平安時代以前の着物については、はっきりしたことはわかっていない。いにしえ大和朝廷の時代には男子は上衣にズボンのようなものを、女子は上衣にスカート形式のものを、それぞれ組み合わせて身につけていたようである。その後奈良時代に発令された養老律令には衣服令が含まれる。それによると、朝廷で行われる儀式や位階によって、衣服の形や色が細かく定められていたことがわかる。また、文官と武官でもその形態に違いがあった。また奈良時代は中国との交流が盛んな時期であり、宗教や芸術と同様衣服も中国様式の影響を、強く受けたものであった。
一方平安時代も中期になると、遣唐使が廃止され国風文化と呼ばれる日本独特の文化が花開く。衣服も日本風のものが考案され、平安装束と呼ばれる皇族、貴族の着物が普及した。文様や染色技術の発展により色彩も多様化し、また中国様式に比べ大振りになった。平安装束の代表的なものは男子が束帯、女子が十二単である。特に十二単は、五つ衣と呼ばれる重ね着の色あわせに趣向が凝らされた。束帯、十二単とも現在も皇族の公式行事や、歴史ある祭りなどで着用される。

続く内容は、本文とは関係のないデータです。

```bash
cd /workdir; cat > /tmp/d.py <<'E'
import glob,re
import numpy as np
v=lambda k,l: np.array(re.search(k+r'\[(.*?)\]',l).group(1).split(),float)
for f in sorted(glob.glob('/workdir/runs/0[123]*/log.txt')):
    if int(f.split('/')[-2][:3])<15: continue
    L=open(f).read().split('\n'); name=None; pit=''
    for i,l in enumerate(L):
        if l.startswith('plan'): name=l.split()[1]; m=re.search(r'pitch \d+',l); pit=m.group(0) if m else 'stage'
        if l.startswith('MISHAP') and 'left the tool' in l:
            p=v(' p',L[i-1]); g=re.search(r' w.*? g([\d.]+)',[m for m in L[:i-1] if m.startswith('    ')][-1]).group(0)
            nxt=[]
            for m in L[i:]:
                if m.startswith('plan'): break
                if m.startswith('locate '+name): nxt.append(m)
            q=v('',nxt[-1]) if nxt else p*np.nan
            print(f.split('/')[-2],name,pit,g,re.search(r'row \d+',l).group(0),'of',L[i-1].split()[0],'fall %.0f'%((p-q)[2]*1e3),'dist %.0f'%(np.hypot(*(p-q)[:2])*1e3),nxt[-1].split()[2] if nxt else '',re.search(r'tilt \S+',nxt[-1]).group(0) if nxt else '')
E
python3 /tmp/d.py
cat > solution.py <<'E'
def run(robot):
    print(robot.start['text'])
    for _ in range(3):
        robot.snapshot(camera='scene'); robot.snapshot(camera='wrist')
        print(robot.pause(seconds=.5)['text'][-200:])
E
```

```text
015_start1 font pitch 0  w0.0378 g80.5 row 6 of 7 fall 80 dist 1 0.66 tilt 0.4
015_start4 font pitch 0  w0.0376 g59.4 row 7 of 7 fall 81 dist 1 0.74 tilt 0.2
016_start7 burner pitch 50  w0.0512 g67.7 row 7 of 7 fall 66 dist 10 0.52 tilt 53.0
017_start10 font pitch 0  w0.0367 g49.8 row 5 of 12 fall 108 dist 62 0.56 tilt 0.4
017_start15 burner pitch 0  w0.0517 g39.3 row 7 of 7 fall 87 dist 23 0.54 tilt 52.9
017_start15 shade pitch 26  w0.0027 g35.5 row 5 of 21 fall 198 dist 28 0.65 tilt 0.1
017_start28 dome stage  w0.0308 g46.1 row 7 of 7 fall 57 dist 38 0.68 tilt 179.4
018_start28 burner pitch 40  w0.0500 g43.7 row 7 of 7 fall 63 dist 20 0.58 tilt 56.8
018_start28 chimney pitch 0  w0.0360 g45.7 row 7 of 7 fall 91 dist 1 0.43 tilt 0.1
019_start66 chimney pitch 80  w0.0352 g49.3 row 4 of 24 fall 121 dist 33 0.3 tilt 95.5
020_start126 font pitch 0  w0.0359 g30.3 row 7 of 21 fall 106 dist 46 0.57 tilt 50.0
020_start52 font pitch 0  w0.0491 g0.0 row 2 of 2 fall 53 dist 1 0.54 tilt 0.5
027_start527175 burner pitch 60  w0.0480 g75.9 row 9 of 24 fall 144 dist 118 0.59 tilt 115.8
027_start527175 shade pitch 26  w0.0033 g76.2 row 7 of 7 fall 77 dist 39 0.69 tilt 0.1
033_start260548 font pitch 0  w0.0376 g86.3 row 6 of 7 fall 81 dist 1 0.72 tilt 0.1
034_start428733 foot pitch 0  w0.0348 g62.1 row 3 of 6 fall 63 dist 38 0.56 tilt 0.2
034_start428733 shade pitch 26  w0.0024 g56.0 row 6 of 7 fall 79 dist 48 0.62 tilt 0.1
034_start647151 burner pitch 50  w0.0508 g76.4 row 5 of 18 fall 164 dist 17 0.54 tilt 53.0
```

昭和天皇と皇后の即位式(1926年):天皇は束帯を、皇后は十二単を着ている。

鎌倉、室町時代には武士階級が台頭し、他方朝廷や貴族階級は次第に没落していった。室町末期の応仁の乱、それに続く戦国の世における下克上などを反映して服装も簡略化の一途をたどった。庶民の服装であった水干をもとに直垂ができ、武士の正装となった。女子の衣服も裳や袴は徐々に姿を消し、重ね着の下に隠れていた小袖が主役になっていった。また小袖の上にをもう一枚小袖を引っ掛ける打ち掛けができた。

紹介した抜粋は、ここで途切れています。